Amendments Occupiers' Liability Act intended to give courts more accurate and timely evidence

Changes to Occupiers’ Liability Act will have ‘significant impact’ on condo law, says lawyer
Rodrigue Escayola, Gowling WLG

Recent amendments to the Occupiers’ Liability Act changing how slip-and-fall claims can be brought against condo corporations are good news for condo corporations and insurers, says Rodrigue Escayola, Gowling WLG civil litigator and condo lawyer.

Bill 118, the Occupiers' Liability Amendment Act, 2020 received royal assent Dec. 8. With the changes, plaintiffs cannot bring an action for personal injury damages caused by snow and ice against an occupier, or their hired independent contractor, unless they issue written notice within 60 days of the incident.

Escayola says that, when enacted, the amendments will have a significant impact on his condo practice. At law, the condo corporation is the occupier of common elements – driveways, sidewalks, pathways, garage ramps, lobby stairways and any other common area in a condo building. As occupier, condo corporations are liable for slip and falls in these areas. And when a claimant sues the corporation, by extension, every individual condo owner must “pay the piper,” says Escayola.

The 60-day rule has exceptions: If a death results from the injury or the claimant can convince the judge there is a reasonable explanation for their failure to provide notice.

“I think it's good news for any occupier, not just condos, but certainly for condo corps, says Escayola. “It's probably also very good news for insurers, because there's one additional obstacle between an incident and a successful claim. I’m sure insurers will appreciate that.”

The downside is most injured claimants may be made aware of the requirement until it is too late, he says.

“Most people would not think to act within 60 days, unless they go and they consult a lawyer.”

For occupiers, the main benefit of the legislation is it allows for a quick reaction, which is important for two reasons, says Escayola. One, occupiers can quickly  resolve the issue that led to the injury, possibly preventing others. Two, they can gather evidence before it goes stale. In Ontario, the general limitation period is two years. After that time passes, a fruitful investigation of security footage, ledgers and witness memories is much less likely, he says.

In slip and falls at condos, there tends to be a lot of subjective evidence, says Escayola. There can be conflicting reports about when the snow was cleared, not cleared, whether there was ice, the last time salt or sand was applied, for example. Lawyers look at Environment Canada’s records to figure out when there was snowfall or rain and the temperature to reconstruct the scene, he says.

These difficulties could be avoided with tight record keeping from occupiers, but “people are busy,” says Escayola.

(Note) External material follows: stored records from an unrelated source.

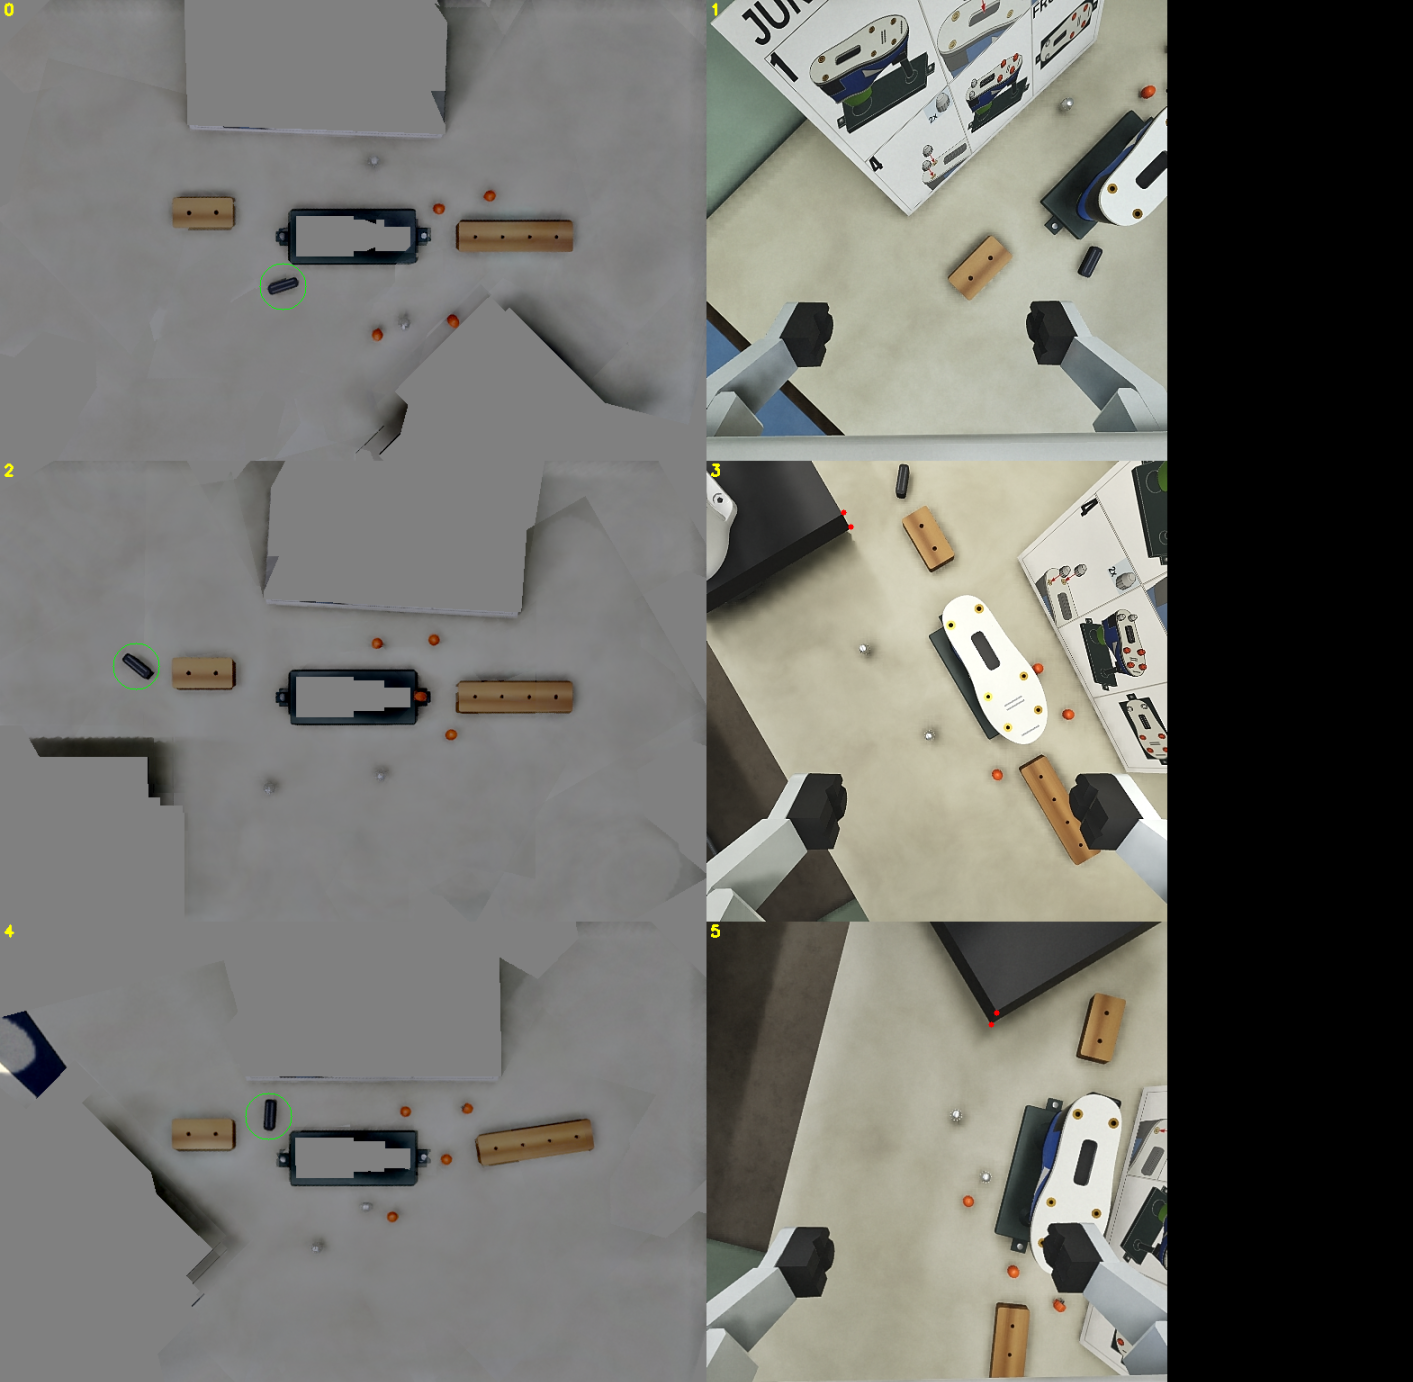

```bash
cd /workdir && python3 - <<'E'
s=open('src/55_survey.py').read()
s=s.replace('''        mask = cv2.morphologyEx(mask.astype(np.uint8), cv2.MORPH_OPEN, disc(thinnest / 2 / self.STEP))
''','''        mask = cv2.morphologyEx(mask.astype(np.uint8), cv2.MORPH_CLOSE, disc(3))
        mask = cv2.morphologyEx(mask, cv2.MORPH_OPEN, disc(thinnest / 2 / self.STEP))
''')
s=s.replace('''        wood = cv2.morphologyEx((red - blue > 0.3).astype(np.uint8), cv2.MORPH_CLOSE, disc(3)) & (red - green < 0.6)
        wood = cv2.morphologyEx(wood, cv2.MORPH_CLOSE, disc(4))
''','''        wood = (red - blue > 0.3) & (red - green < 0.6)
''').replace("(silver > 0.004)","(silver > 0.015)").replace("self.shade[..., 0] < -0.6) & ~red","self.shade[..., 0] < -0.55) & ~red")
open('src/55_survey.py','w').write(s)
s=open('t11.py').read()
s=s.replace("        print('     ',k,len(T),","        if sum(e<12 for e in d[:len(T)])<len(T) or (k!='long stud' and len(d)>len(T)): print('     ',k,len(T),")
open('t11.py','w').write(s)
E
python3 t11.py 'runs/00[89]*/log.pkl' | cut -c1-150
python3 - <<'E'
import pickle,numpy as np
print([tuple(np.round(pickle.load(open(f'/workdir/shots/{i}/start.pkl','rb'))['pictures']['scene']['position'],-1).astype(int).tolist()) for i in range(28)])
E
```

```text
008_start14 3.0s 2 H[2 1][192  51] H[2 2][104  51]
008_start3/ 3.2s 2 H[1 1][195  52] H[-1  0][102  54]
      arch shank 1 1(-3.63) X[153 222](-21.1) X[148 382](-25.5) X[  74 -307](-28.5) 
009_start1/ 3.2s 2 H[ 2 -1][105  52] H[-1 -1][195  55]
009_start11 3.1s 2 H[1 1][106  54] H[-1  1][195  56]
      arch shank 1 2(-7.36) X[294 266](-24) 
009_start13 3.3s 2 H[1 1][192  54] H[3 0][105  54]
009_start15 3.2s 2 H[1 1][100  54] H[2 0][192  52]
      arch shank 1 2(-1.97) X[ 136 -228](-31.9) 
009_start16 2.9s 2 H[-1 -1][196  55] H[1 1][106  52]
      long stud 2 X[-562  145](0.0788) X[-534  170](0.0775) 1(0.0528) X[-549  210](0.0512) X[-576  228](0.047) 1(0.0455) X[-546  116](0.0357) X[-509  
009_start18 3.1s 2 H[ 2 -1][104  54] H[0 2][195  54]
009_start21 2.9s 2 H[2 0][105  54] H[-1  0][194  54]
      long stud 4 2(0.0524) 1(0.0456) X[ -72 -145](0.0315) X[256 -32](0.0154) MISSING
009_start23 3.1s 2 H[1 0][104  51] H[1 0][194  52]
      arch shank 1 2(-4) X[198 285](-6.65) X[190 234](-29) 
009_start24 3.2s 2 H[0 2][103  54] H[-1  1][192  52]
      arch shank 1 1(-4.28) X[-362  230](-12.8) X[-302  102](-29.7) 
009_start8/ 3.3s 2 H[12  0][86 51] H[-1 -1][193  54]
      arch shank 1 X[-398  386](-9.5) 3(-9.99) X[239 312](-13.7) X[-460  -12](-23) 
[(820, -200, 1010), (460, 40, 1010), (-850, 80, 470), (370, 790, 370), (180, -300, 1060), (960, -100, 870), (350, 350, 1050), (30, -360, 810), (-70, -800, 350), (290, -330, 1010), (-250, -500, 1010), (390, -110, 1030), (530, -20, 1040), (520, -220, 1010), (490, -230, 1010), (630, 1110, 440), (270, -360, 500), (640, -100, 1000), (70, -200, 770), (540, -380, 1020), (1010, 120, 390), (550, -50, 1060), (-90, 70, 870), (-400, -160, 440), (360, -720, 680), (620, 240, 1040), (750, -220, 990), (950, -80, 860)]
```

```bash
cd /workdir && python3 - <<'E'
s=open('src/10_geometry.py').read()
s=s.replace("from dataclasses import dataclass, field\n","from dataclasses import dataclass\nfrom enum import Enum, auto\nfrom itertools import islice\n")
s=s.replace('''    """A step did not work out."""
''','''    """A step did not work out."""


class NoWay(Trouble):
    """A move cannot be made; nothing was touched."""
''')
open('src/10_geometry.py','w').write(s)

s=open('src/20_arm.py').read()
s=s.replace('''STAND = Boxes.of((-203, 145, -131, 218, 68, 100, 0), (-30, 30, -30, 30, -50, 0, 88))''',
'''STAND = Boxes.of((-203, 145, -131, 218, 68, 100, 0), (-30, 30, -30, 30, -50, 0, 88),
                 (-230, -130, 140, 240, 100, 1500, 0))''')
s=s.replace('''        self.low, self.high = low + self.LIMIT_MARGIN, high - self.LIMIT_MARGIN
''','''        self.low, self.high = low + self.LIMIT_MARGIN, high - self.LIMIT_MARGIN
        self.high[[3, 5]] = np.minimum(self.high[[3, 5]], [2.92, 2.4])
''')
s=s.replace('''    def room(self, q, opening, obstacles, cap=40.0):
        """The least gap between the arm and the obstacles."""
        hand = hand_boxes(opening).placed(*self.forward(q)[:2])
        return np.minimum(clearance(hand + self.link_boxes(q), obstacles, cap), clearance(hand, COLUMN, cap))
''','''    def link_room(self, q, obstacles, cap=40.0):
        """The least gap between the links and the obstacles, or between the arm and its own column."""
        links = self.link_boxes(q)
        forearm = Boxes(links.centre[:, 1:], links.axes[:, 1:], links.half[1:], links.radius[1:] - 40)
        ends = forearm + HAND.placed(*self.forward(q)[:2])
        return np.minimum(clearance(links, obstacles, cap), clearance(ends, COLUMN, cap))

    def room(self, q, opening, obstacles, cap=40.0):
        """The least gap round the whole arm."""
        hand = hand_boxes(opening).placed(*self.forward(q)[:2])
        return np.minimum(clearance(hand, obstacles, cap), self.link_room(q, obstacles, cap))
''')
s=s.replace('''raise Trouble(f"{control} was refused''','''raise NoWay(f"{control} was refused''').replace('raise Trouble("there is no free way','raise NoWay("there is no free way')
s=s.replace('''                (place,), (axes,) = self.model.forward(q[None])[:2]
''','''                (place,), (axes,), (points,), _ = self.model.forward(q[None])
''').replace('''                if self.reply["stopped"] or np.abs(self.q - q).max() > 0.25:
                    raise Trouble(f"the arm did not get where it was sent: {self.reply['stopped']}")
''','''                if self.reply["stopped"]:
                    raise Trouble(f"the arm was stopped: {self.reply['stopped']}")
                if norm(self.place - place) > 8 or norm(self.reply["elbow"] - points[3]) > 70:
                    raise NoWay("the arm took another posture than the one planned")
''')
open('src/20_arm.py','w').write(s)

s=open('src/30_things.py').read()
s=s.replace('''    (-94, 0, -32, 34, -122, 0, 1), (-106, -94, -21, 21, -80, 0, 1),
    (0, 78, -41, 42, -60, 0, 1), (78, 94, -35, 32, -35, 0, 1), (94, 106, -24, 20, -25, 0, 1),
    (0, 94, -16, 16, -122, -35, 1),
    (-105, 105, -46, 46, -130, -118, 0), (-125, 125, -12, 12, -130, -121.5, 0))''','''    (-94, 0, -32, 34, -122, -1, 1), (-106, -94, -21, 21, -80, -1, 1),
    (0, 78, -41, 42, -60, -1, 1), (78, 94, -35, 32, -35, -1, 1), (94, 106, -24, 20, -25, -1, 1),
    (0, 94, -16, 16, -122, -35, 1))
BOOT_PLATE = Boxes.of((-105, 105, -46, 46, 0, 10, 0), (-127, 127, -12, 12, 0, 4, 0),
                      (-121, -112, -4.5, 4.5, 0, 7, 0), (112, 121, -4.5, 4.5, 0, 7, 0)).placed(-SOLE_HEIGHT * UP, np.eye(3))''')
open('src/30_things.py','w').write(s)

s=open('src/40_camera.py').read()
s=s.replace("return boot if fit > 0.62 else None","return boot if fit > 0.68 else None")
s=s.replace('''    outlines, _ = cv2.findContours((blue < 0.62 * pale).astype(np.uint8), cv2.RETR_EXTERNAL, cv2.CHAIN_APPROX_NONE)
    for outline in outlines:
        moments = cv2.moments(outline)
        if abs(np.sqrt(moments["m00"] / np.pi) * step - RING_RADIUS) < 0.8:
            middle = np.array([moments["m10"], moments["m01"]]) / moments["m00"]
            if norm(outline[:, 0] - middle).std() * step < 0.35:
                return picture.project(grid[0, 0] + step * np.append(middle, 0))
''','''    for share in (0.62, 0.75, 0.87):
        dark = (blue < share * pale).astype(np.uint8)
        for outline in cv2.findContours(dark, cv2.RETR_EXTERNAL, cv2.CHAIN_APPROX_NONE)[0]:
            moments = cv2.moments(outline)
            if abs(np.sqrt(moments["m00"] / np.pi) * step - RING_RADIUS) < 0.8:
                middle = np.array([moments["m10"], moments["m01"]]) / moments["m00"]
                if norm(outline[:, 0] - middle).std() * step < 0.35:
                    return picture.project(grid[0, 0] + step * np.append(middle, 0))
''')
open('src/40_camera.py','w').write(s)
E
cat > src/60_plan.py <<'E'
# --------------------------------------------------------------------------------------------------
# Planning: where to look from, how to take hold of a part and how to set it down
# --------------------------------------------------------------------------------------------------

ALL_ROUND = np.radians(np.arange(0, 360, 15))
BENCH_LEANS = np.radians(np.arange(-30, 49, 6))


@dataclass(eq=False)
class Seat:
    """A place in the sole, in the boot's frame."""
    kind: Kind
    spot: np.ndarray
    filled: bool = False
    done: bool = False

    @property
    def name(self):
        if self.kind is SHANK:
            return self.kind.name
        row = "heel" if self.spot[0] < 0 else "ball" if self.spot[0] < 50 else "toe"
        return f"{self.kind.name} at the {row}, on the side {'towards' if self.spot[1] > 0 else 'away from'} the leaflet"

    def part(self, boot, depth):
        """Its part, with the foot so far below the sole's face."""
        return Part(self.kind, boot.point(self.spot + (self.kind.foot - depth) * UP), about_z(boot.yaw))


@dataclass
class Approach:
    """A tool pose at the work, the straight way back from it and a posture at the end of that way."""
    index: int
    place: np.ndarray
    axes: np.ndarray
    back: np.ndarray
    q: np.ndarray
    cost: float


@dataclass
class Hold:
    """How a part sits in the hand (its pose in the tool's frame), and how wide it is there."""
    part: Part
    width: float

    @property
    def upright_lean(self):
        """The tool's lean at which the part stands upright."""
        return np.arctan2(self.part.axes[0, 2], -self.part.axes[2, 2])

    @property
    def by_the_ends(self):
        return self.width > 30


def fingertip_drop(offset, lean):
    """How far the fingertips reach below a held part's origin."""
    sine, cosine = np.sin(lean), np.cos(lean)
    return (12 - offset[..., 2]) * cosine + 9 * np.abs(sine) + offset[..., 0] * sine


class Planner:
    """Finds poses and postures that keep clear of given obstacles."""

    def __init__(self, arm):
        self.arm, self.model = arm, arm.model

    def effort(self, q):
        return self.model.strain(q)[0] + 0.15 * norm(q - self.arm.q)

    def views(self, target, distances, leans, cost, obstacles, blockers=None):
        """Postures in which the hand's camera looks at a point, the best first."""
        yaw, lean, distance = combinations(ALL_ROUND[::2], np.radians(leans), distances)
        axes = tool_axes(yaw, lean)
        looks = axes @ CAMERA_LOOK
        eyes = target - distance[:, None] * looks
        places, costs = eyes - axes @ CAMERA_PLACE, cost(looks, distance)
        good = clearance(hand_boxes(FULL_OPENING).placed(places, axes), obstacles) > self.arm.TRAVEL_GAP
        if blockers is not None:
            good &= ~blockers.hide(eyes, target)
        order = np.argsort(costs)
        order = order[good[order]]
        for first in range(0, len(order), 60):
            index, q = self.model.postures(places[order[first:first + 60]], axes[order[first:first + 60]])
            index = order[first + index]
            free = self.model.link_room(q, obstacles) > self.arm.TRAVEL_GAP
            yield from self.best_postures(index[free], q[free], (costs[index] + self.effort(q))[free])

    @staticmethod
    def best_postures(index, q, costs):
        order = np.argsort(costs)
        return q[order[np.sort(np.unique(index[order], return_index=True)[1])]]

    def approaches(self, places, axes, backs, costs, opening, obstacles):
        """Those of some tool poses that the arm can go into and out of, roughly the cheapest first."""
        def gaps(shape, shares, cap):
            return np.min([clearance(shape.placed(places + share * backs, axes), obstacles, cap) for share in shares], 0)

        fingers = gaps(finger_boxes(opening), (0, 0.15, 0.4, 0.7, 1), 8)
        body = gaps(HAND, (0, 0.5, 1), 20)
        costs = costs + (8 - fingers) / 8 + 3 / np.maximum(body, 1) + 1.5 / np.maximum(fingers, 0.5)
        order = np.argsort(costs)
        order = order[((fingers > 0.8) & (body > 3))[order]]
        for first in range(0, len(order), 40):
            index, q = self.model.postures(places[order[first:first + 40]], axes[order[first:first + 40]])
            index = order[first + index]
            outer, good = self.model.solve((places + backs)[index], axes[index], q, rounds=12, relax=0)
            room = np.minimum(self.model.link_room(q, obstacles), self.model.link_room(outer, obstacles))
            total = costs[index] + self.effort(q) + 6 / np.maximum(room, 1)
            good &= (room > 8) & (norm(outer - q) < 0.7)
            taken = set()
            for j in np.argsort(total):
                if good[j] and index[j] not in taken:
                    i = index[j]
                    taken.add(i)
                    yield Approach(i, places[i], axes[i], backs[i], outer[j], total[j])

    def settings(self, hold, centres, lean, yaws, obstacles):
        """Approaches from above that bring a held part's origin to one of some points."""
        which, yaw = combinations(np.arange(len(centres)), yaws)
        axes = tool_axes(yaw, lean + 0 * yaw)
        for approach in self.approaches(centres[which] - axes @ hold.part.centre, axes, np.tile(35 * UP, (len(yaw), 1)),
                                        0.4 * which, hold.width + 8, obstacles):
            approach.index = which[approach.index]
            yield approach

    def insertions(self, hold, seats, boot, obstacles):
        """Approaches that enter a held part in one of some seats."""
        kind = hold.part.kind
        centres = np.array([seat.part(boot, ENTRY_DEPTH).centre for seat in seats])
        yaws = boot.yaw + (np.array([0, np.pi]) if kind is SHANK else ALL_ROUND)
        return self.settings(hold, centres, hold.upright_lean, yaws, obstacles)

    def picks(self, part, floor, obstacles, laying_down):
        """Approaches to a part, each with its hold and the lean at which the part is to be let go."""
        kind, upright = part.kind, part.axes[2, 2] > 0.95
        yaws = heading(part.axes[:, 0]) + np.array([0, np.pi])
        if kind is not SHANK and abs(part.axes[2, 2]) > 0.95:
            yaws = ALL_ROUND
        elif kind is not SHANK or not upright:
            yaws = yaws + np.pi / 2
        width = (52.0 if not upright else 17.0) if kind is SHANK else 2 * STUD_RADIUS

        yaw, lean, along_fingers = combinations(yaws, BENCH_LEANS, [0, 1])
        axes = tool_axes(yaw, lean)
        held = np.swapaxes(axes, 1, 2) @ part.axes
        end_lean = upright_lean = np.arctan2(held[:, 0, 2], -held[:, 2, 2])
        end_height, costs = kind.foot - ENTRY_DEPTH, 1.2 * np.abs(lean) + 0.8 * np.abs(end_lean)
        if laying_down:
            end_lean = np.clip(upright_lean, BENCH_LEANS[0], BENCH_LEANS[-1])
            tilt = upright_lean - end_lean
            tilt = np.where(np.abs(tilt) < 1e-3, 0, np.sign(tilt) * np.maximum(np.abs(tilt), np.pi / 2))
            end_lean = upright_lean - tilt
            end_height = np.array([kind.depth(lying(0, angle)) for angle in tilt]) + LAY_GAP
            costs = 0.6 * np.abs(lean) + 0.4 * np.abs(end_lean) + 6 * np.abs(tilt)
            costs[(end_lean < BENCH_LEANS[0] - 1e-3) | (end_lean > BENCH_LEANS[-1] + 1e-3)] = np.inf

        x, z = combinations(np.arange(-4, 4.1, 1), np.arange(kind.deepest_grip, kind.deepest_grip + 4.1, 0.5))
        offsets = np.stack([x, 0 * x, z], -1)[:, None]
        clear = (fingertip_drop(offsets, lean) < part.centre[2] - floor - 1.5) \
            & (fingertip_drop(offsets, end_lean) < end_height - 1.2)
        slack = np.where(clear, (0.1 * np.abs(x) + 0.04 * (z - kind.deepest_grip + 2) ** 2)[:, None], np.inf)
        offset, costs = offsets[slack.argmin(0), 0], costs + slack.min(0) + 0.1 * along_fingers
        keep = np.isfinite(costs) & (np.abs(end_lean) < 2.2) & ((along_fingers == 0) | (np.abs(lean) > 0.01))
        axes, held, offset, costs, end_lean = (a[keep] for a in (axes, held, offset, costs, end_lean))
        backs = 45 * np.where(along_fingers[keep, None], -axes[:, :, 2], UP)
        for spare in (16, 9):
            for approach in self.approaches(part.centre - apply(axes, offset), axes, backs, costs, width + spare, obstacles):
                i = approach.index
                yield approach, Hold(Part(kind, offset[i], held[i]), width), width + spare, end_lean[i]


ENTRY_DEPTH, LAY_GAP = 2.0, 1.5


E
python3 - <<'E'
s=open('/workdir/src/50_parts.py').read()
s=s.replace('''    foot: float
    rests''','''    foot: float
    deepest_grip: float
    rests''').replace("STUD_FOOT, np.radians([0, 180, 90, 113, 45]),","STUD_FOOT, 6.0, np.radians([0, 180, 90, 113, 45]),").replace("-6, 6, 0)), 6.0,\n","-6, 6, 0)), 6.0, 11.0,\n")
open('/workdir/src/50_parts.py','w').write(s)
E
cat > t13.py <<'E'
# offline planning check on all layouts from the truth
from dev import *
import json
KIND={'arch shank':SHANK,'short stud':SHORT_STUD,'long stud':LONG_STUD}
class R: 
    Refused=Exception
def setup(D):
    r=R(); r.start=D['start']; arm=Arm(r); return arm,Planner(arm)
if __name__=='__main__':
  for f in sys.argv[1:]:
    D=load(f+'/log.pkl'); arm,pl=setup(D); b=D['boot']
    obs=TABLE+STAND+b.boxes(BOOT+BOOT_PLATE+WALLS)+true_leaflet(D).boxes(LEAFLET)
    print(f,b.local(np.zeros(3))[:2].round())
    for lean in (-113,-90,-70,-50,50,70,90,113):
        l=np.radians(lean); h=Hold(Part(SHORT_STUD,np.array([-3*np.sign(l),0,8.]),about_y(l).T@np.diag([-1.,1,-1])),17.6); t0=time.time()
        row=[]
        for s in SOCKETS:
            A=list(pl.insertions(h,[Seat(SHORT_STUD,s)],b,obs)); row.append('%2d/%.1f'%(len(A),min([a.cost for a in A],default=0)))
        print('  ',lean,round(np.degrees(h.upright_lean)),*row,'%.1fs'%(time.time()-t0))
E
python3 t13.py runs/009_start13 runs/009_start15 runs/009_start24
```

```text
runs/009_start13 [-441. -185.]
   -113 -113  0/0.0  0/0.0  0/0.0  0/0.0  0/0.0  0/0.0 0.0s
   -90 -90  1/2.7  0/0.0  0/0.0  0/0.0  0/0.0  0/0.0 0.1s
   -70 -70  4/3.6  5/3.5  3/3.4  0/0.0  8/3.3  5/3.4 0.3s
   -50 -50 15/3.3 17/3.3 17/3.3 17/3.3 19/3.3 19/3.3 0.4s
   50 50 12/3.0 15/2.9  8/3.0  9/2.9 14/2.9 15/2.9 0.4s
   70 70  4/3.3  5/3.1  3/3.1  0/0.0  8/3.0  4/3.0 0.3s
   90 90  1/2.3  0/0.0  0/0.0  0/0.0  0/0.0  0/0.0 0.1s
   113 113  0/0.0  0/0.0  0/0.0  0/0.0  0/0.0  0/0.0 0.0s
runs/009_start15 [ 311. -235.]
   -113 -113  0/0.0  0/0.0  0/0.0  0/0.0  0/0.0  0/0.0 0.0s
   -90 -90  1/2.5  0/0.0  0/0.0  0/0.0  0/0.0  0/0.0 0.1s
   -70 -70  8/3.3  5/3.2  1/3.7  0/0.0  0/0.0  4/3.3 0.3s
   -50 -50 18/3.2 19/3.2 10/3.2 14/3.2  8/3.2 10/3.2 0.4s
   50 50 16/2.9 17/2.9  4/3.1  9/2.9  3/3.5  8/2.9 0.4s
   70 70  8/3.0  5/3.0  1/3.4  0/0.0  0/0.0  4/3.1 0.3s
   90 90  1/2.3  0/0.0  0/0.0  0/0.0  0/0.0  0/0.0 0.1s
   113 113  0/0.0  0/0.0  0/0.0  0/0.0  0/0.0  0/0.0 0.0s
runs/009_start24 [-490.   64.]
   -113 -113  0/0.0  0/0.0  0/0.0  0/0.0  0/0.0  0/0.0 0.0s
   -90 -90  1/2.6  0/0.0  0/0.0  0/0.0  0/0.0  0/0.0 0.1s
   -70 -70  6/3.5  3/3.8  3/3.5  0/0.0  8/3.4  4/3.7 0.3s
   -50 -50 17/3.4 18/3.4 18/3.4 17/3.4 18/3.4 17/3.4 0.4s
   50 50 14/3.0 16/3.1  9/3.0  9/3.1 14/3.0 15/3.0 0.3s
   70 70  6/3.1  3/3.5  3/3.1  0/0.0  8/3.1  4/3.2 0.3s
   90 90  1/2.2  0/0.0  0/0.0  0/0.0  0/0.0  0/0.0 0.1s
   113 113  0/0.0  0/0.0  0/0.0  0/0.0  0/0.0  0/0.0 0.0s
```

“By at least giving that notice within 60 days, you really allow people a chance to be able to bring the right information to the tribunal. So it's not really a question of who's at a disadvantage. And whether or not this will allow corporations or occupiers to, you know, cover their rear ends. That's not the purpose of it. The purpose is to be able to bring to the courts the most accurate and timely evidence that reflects the situation as it existed at that time.”

A notice requirement following a slip and fall is not a new concept, says Escayola.

“Presently, if you slip and fall on any municipal property, you have to give the municipality a notice within 10 days. So this is not new, and it's just extended now to any occupier.”

The amendments also impose obligations on the entity receiving the notice. When they get it, the occupier must pass it along to the contractor in charge of clearing the snow and ice. If the notice is sent to the contractor, they need to send a copy to the corporation.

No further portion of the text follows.